Este ano, o Ministério Público Federal impugnou 497 candidaturas pela Ficha Limpa. Além disso, a lei está sendo aplicada com maior rigor. Para o cientista político Bruno Speck, da USP, a pressão da opinião pública tem contribuído para essas decisões, segundo ele até mais rigorosas do que a lei sugere.

Expectativas da sociedade

Ainda assim há certa descrença da sociedade em relação à eficácia da Ficha Limpa, já que muitos políticos vistos como corruptos conseguem se eleger. "A Justiça decide diferente da opinião de um ou outro. Não é porque alguém acha que tal candidato não possa concorrer que o processo vai ser julgado da mesma forma", explica o diretor-executivo da Transparência Brasil, Claudio Abramo.

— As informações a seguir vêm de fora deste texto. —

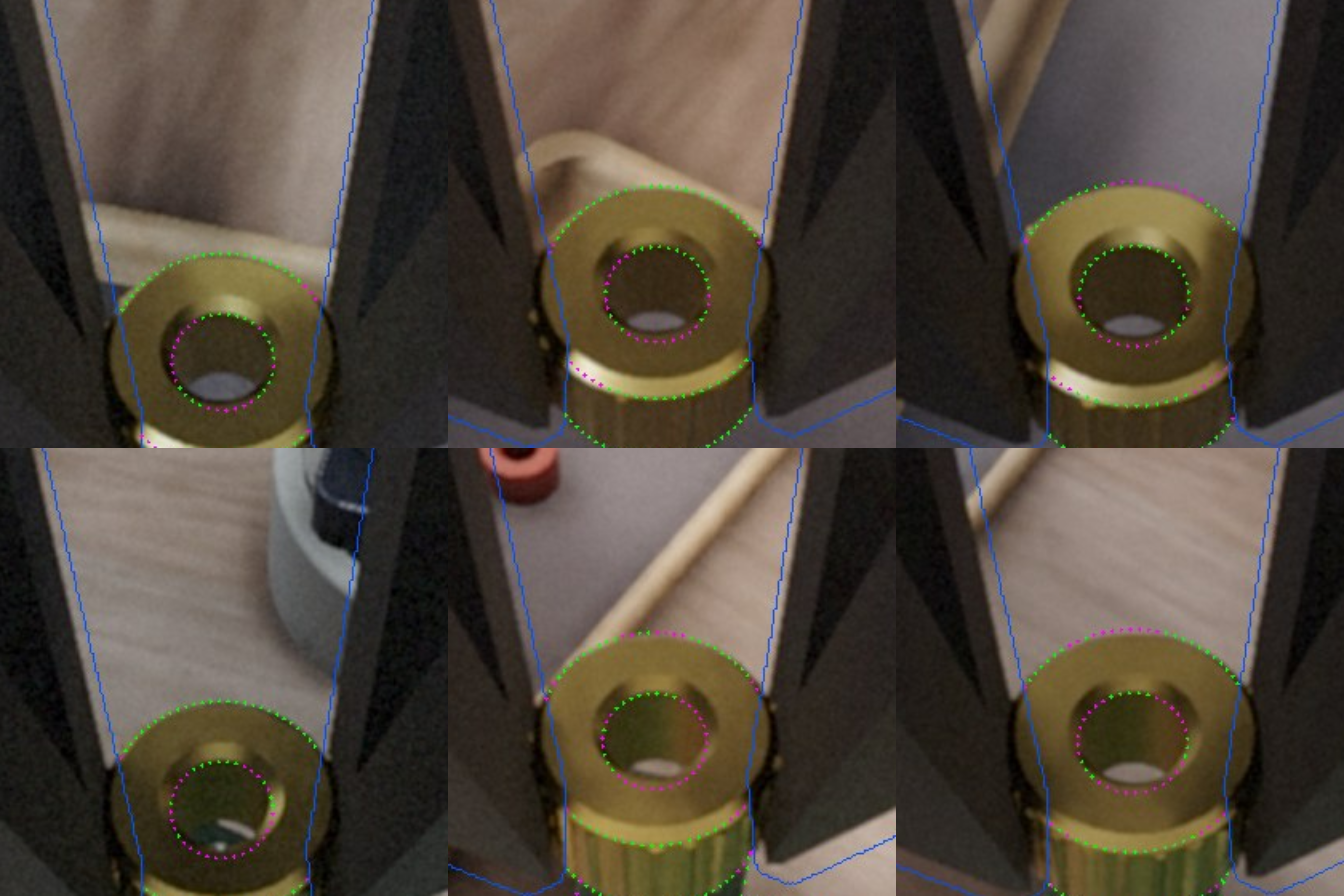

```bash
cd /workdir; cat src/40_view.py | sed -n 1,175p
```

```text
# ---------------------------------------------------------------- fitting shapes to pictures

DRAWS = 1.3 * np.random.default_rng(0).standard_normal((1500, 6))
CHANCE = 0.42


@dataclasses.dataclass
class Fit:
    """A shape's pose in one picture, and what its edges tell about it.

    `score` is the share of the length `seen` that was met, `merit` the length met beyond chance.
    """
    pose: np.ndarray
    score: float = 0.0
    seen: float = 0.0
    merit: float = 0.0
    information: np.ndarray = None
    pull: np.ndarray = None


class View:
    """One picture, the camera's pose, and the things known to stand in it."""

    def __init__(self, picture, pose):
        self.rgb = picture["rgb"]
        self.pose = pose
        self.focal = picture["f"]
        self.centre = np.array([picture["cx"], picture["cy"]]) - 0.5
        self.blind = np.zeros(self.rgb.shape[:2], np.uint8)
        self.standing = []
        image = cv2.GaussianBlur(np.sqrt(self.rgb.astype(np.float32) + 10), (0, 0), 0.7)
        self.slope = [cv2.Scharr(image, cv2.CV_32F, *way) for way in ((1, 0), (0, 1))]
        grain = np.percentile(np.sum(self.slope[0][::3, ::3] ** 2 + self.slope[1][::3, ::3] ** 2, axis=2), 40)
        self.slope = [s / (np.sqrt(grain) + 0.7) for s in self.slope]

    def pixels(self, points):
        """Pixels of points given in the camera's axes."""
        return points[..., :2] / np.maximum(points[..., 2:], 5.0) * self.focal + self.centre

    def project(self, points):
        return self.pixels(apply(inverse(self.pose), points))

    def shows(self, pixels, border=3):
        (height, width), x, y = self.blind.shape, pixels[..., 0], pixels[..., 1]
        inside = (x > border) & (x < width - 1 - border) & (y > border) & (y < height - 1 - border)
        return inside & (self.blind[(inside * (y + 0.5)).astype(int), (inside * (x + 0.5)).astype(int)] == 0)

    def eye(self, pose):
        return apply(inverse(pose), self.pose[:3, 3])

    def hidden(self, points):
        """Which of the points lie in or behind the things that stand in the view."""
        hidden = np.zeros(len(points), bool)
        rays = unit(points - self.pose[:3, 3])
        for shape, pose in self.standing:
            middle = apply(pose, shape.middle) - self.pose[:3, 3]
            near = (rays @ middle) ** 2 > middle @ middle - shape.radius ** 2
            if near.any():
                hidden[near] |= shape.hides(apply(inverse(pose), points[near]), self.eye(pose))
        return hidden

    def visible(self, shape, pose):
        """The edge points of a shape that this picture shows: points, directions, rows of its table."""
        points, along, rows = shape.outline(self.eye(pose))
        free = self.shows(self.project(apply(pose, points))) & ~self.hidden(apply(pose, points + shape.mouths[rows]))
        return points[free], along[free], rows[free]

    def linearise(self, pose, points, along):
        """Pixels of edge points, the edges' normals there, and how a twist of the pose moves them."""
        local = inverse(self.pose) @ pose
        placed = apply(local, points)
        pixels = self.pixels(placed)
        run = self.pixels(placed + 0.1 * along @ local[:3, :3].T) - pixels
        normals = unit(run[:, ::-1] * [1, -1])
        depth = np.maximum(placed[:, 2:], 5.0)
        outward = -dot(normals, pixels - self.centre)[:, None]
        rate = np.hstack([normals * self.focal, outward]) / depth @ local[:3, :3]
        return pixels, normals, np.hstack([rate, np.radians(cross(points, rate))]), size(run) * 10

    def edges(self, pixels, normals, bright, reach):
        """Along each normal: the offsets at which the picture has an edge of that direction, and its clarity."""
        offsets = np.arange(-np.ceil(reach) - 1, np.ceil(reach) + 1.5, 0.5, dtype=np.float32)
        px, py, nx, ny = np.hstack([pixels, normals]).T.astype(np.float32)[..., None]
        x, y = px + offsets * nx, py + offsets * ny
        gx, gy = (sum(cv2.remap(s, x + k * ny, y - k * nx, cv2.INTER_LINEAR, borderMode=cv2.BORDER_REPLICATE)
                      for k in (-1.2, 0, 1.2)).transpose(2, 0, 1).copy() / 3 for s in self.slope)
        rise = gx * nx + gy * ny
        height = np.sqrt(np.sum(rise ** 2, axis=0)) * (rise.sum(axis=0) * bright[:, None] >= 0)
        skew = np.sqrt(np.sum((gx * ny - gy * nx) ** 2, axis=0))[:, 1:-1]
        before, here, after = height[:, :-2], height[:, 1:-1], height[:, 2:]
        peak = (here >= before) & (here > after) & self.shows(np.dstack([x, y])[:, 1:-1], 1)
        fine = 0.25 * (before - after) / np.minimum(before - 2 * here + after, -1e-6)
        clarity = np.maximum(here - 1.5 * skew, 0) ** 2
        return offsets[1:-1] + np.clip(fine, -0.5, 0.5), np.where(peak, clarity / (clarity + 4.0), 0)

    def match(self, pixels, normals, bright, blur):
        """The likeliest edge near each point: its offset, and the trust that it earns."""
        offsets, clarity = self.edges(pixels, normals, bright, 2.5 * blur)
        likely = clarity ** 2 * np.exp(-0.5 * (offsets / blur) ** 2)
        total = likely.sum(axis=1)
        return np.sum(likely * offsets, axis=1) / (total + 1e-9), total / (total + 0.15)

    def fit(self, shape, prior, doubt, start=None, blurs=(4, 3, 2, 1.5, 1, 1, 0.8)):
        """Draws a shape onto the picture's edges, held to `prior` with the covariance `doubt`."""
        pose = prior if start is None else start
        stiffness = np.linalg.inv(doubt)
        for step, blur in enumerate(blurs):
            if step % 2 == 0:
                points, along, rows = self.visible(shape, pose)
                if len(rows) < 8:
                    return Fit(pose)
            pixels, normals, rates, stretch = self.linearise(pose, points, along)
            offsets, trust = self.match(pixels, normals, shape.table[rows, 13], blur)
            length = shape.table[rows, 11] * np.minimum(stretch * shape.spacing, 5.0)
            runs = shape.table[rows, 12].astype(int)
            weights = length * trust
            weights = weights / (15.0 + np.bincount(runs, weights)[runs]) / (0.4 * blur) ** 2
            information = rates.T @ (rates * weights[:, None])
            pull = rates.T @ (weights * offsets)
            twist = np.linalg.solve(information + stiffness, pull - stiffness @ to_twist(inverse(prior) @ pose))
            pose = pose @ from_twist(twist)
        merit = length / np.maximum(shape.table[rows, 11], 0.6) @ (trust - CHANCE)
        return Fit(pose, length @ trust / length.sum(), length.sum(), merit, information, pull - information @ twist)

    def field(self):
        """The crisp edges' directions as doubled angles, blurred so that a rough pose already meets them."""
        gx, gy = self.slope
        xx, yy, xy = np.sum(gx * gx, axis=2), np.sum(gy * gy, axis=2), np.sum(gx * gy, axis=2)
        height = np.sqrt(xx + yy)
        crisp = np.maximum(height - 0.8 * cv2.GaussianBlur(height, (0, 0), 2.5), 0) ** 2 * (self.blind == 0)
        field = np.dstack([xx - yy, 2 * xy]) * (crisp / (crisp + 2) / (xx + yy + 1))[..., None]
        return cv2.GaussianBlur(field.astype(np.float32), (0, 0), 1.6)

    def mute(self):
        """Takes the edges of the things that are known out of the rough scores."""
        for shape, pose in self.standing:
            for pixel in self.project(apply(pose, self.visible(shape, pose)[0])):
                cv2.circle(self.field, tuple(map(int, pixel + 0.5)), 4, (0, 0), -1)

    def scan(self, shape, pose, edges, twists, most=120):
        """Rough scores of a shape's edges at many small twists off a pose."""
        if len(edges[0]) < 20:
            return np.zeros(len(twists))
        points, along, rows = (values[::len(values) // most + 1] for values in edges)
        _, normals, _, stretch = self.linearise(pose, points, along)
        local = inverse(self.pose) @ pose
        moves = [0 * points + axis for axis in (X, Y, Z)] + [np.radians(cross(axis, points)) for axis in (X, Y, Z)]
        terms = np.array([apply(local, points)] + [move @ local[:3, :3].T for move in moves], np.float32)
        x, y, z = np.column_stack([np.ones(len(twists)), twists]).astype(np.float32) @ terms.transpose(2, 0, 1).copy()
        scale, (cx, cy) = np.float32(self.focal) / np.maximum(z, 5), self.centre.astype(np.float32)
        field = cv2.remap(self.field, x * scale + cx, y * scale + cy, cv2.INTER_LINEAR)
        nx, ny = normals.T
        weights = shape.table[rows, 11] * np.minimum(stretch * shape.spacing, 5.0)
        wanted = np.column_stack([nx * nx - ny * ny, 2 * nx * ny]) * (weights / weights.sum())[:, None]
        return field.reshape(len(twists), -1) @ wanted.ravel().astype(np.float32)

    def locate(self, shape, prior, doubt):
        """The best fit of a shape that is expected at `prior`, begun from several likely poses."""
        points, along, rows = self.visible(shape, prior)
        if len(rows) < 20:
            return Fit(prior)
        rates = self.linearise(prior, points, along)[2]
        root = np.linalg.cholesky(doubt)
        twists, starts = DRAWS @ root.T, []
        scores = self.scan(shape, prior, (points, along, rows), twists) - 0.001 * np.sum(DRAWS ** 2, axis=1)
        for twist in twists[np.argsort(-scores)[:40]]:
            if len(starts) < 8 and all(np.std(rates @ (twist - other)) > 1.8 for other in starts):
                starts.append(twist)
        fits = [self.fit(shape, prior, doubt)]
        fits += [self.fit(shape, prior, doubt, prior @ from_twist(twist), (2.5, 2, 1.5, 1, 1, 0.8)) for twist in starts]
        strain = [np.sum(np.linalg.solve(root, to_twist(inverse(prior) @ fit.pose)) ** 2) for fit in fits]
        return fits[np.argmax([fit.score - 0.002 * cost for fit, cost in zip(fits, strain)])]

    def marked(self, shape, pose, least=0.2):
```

Além disso, há muitos requisitos para que um político seja enquadrado na lei. "Muitos candidatos que, na visão da sociedade, são notoriamente corruptos, não se encaixam na Ficha Limpa. Seja porque não tiveram nenhuma condenação, seja porque ainda estão respondendo a processos", diz Reis.

No Distrito Federal, o caso de Arruda ganhou repercussão. O candidato a governador teve o registro negado com base na Lei da Ficha Limpa. Ele havia sido condenado pelo Tribunal de Justiça do Distrito Federal e Territórios por improbidade administrativa, dano ao patrimônio público e enriquecimento ilícito.

A defesa alegou que Arruda não poderia ser enquadrado na Lei da Ficha Limpa, pois sua condenação em segunda instância aconteceu cinco dias após o pedido de candidatura. Para o TSE, entretanto, o argumento não é válido porque a legislação permite considerar as condenações mesmo depois do pedido de candidatura.

Com o impasse, o caso vai para o Supremo Tribunal Federal, que poderá decidir somente após as votações de outubro, havendo risco de o Distrito Federal ter que realizar nova eleição. O Ministério Público Federal pediu o cancelamento da campanha, mas enquanto isso não ocorre, Arruda segue nas ruas, na TV e no rádio pedindo votos. "Eu me mantenho na luta", diz o candidato.